One of the possible business models might be that the enormous amount of data accumulated during the courses get monetized so that recruiters can make a more efficient selection of candidates. Or maybe testing-for-a-degree will be an added service which would not be free.
However, one should refrain from jumping to conclusions. Maybe major universities also support these xMOOCs because they truly want to spread knowledge worldwide as a service to humanity. Monetizing these efforts would be a way to do this on a durable basis. While peer2peer courses seem to be more of a ‘reciprocal gift’ nature, in the gift economy there might also be reputation and network-building effects which lead to financial returns. All this in itself is not necessarily detrimental to the learning experiences.
Of more immediate concern for those engaging in MOOCs is the openness of the course material. Can the material be accessed and used in other contexts, or are there technical and legal restrictions? It’s interesting to note that the Stanford Class2Go is a platform which explicitly wants to be open, portable and interoperable.

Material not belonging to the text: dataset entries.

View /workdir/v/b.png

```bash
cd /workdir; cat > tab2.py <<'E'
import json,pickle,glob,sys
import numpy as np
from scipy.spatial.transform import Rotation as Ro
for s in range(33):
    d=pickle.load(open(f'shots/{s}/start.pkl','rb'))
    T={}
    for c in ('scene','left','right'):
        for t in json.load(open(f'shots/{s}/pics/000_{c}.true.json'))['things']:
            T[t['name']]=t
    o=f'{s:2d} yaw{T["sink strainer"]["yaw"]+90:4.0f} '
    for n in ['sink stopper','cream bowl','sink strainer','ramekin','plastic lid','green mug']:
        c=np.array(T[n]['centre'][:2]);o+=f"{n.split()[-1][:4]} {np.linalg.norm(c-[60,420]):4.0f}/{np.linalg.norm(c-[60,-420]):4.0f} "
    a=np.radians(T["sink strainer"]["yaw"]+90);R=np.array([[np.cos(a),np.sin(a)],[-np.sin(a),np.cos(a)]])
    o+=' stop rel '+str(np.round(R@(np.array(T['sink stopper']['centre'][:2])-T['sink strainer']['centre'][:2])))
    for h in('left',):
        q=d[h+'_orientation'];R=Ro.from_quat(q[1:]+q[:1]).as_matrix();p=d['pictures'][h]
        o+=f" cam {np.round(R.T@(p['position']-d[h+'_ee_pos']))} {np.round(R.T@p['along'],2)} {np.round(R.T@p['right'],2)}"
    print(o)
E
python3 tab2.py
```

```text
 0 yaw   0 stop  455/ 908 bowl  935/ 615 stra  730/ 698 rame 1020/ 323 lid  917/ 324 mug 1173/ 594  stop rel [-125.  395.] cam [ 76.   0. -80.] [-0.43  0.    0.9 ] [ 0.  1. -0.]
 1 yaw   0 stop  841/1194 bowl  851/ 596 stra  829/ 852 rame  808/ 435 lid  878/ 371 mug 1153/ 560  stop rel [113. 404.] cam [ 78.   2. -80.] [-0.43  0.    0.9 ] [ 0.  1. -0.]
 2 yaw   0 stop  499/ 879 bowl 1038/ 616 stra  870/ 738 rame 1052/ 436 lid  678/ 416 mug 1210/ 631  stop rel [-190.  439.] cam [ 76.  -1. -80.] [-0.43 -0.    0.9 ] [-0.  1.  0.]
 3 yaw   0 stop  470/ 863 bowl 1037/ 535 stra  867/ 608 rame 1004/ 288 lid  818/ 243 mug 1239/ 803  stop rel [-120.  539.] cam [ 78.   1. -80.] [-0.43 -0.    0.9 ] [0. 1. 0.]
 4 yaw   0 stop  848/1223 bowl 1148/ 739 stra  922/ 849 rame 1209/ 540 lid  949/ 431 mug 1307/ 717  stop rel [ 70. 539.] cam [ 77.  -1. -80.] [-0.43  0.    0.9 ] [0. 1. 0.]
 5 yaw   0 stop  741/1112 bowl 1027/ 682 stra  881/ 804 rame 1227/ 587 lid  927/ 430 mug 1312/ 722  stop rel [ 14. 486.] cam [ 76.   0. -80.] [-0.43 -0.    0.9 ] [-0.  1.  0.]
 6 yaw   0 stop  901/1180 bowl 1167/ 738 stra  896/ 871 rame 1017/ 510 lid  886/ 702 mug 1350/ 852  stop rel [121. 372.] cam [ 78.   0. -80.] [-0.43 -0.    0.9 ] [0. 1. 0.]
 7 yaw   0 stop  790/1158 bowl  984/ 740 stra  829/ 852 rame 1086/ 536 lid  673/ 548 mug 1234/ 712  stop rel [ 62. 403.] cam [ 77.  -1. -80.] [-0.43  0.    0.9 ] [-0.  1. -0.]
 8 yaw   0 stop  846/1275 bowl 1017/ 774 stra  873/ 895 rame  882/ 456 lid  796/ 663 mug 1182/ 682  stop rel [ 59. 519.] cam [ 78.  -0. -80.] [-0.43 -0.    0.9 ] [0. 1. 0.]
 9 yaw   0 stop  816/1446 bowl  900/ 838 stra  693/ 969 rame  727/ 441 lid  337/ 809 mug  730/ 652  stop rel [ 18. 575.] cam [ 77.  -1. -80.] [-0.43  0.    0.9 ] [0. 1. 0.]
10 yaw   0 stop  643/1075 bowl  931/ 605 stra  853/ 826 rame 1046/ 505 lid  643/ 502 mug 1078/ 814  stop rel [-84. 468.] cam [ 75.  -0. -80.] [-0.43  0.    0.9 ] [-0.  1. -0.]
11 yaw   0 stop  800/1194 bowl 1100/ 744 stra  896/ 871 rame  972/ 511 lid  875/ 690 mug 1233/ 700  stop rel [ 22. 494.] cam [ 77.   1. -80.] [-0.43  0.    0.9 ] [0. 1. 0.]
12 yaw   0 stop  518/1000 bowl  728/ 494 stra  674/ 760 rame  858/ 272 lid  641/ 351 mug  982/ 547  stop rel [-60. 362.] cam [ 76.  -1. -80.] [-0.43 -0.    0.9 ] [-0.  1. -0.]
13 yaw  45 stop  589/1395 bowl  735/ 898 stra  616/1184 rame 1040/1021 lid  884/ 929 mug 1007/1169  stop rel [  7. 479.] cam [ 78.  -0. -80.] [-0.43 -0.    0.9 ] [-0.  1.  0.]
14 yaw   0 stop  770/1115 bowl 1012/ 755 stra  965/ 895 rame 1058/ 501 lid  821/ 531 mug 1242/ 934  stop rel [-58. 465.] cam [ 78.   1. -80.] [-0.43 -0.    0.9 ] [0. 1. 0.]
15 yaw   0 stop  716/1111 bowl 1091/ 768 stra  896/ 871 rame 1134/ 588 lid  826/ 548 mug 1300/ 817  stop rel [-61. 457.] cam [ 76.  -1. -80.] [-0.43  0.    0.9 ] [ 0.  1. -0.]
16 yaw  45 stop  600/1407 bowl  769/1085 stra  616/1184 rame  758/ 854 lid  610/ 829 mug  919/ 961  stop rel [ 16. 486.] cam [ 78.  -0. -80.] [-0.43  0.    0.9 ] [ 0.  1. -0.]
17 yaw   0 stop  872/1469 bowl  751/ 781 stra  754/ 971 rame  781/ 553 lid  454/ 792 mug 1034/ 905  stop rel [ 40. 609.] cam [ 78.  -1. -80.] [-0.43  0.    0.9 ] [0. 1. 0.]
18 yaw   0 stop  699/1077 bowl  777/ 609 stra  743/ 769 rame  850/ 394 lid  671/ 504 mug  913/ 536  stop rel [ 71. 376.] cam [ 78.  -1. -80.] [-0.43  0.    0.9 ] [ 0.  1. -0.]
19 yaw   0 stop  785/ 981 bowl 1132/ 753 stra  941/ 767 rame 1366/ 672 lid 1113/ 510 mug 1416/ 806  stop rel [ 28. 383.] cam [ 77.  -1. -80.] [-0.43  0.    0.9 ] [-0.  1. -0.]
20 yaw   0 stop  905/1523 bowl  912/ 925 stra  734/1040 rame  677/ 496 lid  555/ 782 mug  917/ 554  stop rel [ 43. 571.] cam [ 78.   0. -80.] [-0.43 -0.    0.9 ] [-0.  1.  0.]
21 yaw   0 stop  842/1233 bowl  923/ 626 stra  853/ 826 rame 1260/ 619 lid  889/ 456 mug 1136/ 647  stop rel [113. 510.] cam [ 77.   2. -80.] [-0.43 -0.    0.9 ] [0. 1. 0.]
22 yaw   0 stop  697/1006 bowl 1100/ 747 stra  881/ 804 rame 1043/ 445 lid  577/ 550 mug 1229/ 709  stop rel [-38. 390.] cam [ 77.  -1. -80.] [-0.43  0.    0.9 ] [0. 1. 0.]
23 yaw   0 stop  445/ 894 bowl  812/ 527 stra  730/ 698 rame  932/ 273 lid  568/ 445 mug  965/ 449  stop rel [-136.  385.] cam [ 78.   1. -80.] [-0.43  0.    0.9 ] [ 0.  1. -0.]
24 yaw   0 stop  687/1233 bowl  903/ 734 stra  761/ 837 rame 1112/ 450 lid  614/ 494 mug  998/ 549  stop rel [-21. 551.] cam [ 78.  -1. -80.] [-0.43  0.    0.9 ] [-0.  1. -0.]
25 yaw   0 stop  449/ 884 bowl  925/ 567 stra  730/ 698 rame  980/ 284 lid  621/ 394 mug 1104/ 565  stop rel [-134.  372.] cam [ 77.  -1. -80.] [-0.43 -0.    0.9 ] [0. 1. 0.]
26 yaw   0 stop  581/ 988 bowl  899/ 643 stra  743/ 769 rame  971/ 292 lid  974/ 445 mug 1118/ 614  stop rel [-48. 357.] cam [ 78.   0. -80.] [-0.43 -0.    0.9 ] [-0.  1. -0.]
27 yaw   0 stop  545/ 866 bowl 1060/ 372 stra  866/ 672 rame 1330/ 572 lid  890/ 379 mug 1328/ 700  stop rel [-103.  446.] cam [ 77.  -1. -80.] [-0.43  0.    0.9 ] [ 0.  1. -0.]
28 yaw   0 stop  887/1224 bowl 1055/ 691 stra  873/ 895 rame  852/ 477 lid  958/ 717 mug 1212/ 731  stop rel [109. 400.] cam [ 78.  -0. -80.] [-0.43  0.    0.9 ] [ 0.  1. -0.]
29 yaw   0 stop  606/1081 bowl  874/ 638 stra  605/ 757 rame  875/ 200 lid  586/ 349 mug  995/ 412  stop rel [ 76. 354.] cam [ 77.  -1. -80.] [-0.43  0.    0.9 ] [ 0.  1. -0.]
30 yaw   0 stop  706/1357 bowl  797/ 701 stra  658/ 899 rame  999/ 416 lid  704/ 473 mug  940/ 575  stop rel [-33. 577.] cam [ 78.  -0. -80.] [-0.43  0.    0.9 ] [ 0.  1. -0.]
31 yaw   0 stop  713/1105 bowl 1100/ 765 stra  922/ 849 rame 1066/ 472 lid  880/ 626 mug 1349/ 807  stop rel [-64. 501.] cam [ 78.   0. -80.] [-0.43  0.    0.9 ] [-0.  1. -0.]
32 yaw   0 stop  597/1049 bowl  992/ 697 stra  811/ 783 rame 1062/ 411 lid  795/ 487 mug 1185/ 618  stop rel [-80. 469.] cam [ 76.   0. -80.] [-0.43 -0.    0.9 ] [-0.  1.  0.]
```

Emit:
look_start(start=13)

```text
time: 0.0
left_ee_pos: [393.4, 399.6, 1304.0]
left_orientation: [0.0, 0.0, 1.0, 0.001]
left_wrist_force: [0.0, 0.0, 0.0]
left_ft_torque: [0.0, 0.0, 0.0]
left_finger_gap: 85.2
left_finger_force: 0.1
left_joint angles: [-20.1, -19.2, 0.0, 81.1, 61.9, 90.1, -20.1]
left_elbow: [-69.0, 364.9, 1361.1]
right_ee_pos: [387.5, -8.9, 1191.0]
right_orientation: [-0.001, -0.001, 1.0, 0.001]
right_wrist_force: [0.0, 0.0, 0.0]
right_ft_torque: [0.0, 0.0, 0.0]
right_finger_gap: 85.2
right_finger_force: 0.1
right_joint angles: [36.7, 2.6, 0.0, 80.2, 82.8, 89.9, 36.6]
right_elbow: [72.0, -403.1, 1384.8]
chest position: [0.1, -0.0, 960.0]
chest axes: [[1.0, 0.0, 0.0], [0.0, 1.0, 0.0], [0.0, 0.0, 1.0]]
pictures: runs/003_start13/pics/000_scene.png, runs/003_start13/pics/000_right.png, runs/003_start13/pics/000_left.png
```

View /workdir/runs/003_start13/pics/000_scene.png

- It’s open. The platform is open source so that anyone who wants to can collaborate with us. We would love to have others use the platform, or to work together with similar efforts in other places.
- It’s portable. We believe strongly that valuable course content shouldn’t be tied to any one platform. Documents are already portable; the videos are outside our system (on YouTube) and the assets themselves can be repurposed as faculty see fit. And our exercises and problem sets, instead of being trapped in a proprietary database, are in the Khan Academy format, so they can be used elsewhere.
- It’s interoperable. We don’t want to build or maintain more than we have to. We’re standing on the shoulders of developments from Khan Academy, Piazza, YouTube, MySQL, Python Django, Amazon AWS, Opscode, and Github.
I think these three characteristics are important ones when evaluating MOOCs as part of a broader peer2peer learning project – but this does not mean more closed models should be avoided at all cost.